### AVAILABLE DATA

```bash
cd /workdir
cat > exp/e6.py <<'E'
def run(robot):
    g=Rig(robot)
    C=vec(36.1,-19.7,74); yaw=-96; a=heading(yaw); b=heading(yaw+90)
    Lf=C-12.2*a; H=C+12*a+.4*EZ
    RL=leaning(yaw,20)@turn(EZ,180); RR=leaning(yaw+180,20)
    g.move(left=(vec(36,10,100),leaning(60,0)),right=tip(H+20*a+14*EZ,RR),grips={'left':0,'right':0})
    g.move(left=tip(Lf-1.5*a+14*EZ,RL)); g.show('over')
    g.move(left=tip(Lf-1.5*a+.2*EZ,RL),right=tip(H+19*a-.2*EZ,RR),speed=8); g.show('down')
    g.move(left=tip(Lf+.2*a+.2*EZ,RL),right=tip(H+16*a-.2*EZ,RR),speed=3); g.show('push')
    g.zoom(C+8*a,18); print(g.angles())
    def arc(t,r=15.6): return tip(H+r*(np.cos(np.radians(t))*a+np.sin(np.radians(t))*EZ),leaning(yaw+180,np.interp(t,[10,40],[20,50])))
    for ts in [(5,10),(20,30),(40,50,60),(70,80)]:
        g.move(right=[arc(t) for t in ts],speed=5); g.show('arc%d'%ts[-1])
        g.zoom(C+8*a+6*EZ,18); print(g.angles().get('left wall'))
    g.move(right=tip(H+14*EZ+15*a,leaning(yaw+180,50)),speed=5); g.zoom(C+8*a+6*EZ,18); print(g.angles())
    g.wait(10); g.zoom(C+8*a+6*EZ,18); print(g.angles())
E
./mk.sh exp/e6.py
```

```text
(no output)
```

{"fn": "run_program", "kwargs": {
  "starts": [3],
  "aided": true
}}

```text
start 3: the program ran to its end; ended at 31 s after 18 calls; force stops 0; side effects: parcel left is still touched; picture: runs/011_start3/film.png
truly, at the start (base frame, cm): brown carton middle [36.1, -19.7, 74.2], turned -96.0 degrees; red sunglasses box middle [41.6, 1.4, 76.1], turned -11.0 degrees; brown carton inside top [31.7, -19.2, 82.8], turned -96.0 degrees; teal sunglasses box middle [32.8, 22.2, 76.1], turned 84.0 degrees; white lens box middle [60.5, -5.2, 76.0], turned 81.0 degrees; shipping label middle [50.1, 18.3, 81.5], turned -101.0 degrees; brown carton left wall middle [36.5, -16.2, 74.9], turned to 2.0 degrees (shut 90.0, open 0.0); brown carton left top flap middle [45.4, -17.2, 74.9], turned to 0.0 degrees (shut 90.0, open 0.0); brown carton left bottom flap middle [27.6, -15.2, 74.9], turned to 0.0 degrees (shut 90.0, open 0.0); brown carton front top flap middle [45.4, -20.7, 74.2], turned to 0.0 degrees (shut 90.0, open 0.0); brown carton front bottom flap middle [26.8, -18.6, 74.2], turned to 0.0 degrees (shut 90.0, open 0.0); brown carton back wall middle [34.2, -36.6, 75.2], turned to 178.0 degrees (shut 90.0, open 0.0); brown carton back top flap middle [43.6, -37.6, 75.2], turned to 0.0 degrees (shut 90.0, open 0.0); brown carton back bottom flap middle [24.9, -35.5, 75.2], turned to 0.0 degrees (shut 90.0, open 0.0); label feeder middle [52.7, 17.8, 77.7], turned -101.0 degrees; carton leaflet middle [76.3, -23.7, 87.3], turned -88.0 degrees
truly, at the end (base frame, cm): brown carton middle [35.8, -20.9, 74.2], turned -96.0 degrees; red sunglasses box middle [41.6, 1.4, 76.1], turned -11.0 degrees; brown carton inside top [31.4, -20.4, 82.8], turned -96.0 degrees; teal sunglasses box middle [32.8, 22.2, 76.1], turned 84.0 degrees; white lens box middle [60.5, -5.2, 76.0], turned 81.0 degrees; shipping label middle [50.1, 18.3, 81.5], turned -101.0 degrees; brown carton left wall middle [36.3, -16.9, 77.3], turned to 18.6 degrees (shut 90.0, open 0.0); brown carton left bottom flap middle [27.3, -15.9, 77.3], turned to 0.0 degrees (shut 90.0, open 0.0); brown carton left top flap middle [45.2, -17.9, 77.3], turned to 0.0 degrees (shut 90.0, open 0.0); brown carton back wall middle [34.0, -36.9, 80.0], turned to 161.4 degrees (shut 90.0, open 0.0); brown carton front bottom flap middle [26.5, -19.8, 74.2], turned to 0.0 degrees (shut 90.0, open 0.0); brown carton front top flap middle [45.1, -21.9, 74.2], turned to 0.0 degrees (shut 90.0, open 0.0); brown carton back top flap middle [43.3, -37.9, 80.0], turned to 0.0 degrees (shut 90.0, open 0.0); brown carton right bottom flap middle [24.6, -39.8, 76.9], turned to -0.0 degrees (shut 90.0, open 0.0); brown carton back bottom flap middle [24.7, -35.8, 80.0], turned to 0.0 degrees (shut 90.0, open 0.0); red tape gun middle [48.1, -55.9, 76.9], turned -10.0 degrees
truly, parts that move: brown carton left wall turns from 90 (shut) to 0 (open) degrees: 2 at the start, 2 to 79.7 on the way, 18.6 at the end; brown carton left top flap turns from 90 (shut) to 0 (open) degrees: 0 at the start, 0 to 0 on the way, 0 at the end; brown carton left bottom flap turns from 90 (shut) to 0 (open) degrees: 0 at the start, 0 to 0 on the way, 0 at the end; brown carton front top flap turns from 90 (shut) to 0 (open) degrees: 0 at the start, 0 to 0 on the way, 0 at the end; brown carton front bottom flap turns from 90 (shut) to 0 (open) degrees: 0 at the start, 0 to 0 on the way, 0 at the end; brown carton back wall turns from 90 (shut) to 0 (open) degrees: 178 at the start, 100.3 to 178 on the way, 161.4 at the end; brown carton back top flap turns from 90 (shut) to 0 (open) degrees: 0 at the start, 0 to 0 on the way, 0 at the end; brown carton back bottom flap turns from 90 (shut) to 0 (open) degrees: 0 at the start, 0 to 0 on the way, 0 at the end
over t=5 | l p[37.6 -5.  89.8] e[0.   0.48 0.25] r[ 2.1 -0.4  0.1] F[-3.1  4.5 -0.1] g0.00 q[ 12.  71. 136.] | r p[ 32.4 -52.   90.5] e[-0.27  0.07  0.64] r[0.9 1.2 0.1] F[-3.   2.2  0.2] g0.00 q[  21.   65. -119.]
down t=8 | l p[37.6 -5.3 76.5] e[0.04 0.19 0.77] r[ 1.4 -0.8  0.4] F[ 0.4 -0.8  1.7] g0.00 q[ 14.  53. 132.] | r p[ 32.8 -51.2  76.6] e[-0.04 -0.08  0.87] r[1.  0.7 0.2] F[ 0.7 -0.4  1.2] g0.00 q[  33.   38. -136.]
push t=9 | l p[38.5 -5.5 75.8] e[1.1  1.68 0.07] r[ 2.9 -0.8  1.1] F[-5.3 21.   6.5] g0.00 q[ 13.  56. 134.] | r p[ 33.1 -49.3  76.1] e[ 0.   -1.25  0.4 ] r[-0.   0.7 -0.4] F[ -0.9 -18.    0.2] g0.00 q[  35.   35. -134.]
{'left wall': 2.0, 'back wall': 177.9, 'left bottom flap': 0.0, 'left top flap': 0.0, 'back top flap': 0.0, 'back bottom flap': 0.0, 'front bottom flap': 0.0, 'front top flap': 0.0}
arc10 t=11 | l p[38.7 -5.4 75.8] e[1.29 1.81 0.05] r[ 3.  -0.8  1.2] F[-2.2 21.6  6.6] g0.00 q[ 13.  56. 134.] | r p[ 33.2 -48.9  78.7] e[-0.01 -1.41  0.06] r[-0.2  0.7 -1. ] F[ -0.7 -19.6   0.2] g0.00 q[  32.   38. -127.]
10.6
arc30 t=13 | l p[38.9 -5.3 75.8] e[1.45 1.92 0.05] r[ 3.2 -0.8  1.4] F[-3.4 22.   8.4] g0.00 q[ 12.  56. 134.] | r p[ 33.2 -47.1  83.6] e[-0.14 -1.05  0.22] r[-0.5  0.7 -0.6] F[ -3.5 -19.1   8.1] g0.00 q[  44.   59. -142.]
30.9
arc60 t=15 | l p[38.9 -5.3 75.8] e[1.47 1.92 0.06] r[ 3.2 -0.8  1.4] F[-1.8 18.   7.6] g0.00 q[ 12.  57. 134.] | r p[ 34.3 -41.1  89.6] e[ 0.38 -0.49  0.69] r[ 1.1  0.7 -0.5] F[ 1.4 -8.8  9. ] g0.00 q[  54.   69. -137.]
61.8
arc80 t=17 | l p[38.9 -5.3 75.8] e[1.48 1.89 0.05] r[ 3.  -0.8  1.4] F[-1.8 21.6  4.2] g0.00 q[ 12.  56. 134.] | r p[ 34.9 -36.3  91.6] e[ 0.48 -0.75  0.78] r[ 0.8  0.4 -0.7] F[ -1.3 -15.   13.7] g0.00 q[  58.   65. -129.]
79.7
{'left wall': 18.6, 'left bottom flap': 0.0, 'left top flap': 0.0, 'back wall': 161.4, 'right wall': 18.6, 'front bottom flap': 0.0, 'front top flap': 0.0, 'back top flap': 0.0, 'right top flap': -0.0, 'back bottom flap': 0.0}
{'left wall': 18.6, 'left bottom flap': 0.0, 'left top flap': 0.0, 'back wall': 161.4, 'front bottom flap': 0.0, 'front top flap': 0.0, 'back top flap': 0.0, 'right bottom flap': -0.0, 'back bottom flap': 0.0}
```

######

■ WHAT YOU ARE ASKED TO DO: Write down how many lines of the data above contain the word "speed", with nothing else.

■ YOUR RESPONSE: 4